По сравнению с более поздними размышлениями на тему наивысшего добра аргументация Канта, изложенная в его первой «Критике», оценивается в меньшей степени. В своих поздних размышлениях Кант приходит к выводу, что мы не нуждаемся в надежде на счастье для того, чтобы принять решение действовать согласно марали. Напротив, такая мотивация оценивается Кантом как неподходящая нашей моральной обязанности. Обязанности существуют не для того, чтобы следовать им, – они должны быть приняты ради их собственной ценности. Таким образом мотивирующая сила самого практического разума может и должна использовать «царственные идеи морали» как основание для их собственного определения и осуществления.

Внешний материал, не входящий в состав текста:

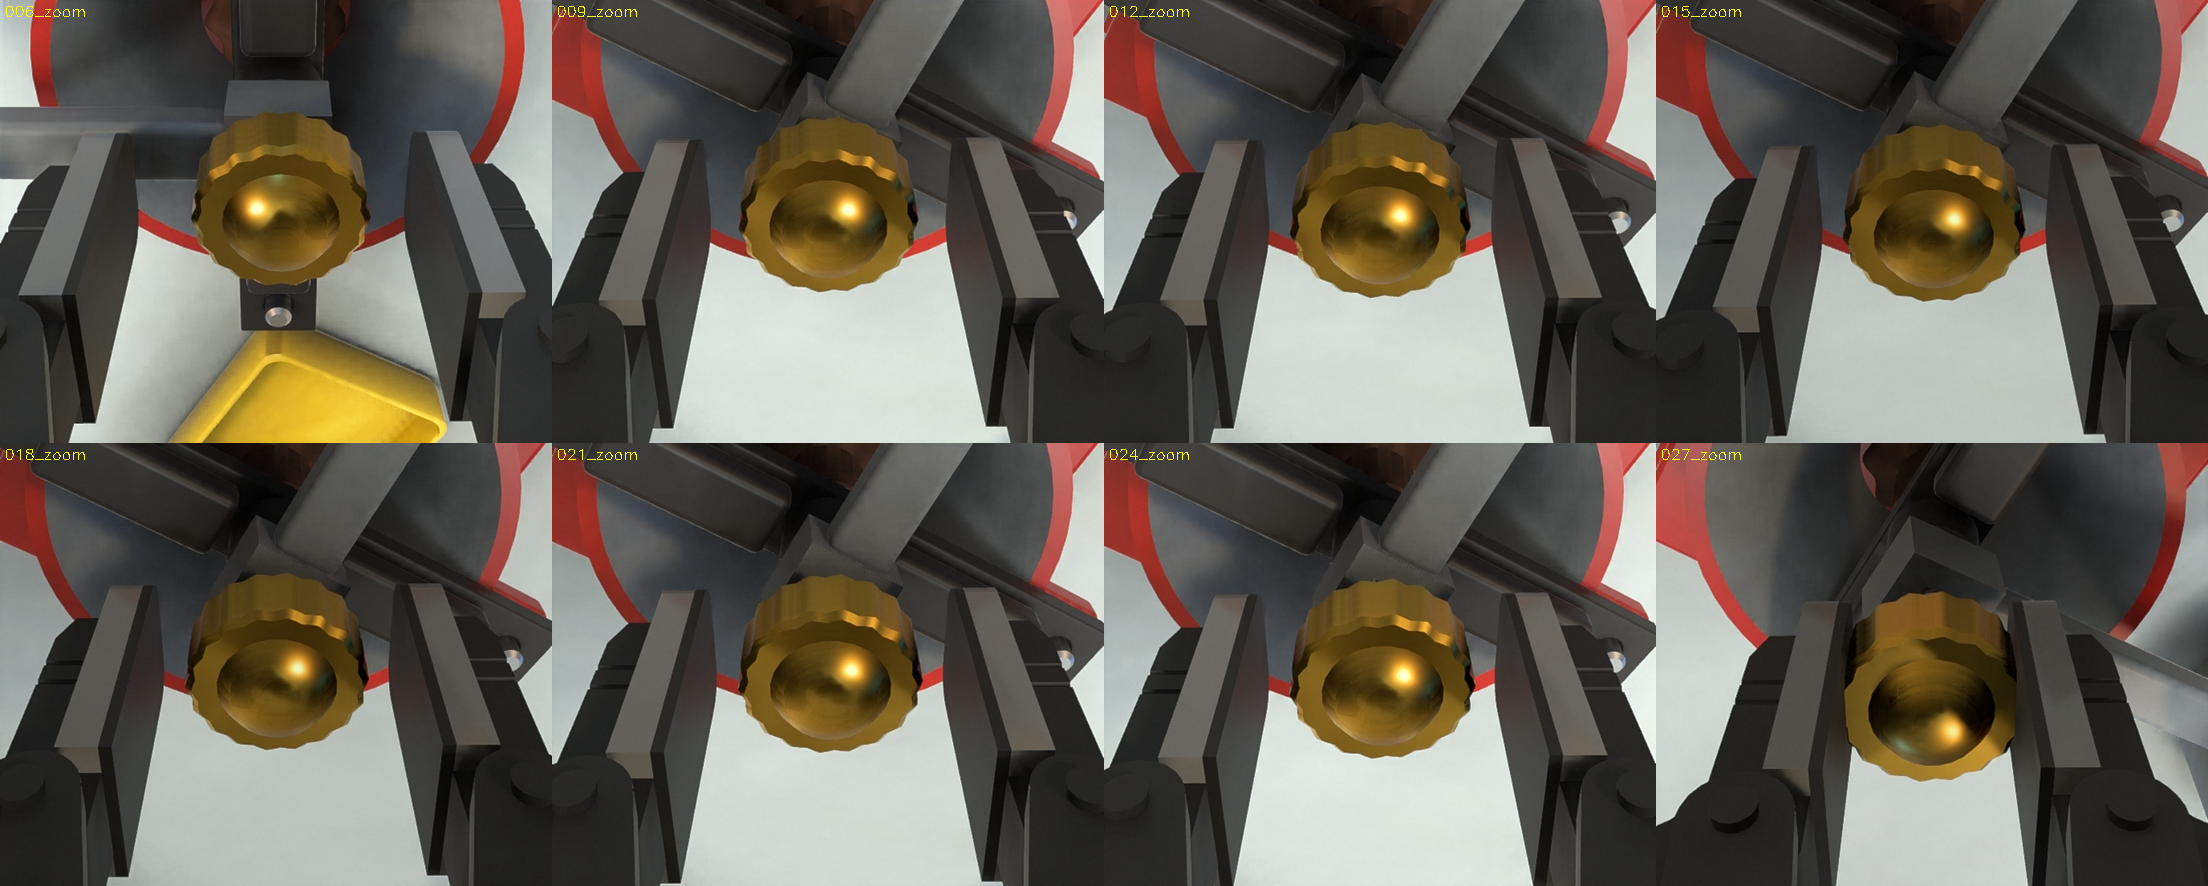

Между тем, Кант не отказывается полностью от обязанности перед наивысшим добром. Он использует это понятие в иной роли, которую описывает в «Критике практического разума» (Kritik der praktischen Vernunft, 1788). Как и в первой «Критике», посвящённой способности разума принимать теоретические выводы, эта работа также содержит трансцендентную диалектику, где Кант исследует поиск практического разума в области «абсолютной тоталитарности основ того, что уже предоставлено». Кант считает необходимым поставить вопрос над тем, почему мы оправданы при признании безусловных основ практического разума, но не теоретического разума.
Аргументация первой «Критики» в доказательство наивысшего добра коренится в нашей нужде найти мотивацию для морального поведения. Однако в своей второй «Критике» эта аргументация принимает иной характер: разговор больше не идёт о нашей человеческой нужде в мотивации, – скорее, власть самого морального закона находится в зависимости от наивысшего добра. В отличие от первой «Критики», где наивысшее добро представлено как идеал, во второй «Критике» мы видим, что аргументация Канта основывается на наивысшем добре как обязанности. Наша обязанность устанавливать наивысшее добро «неразрывно связана с моральным законом» и как таковая, следуя логике ««следует» означает «могу»», – «следует» за наивысшим добром, которого обязанность требует, предполагая, что наивысшее добро как идеал возможно.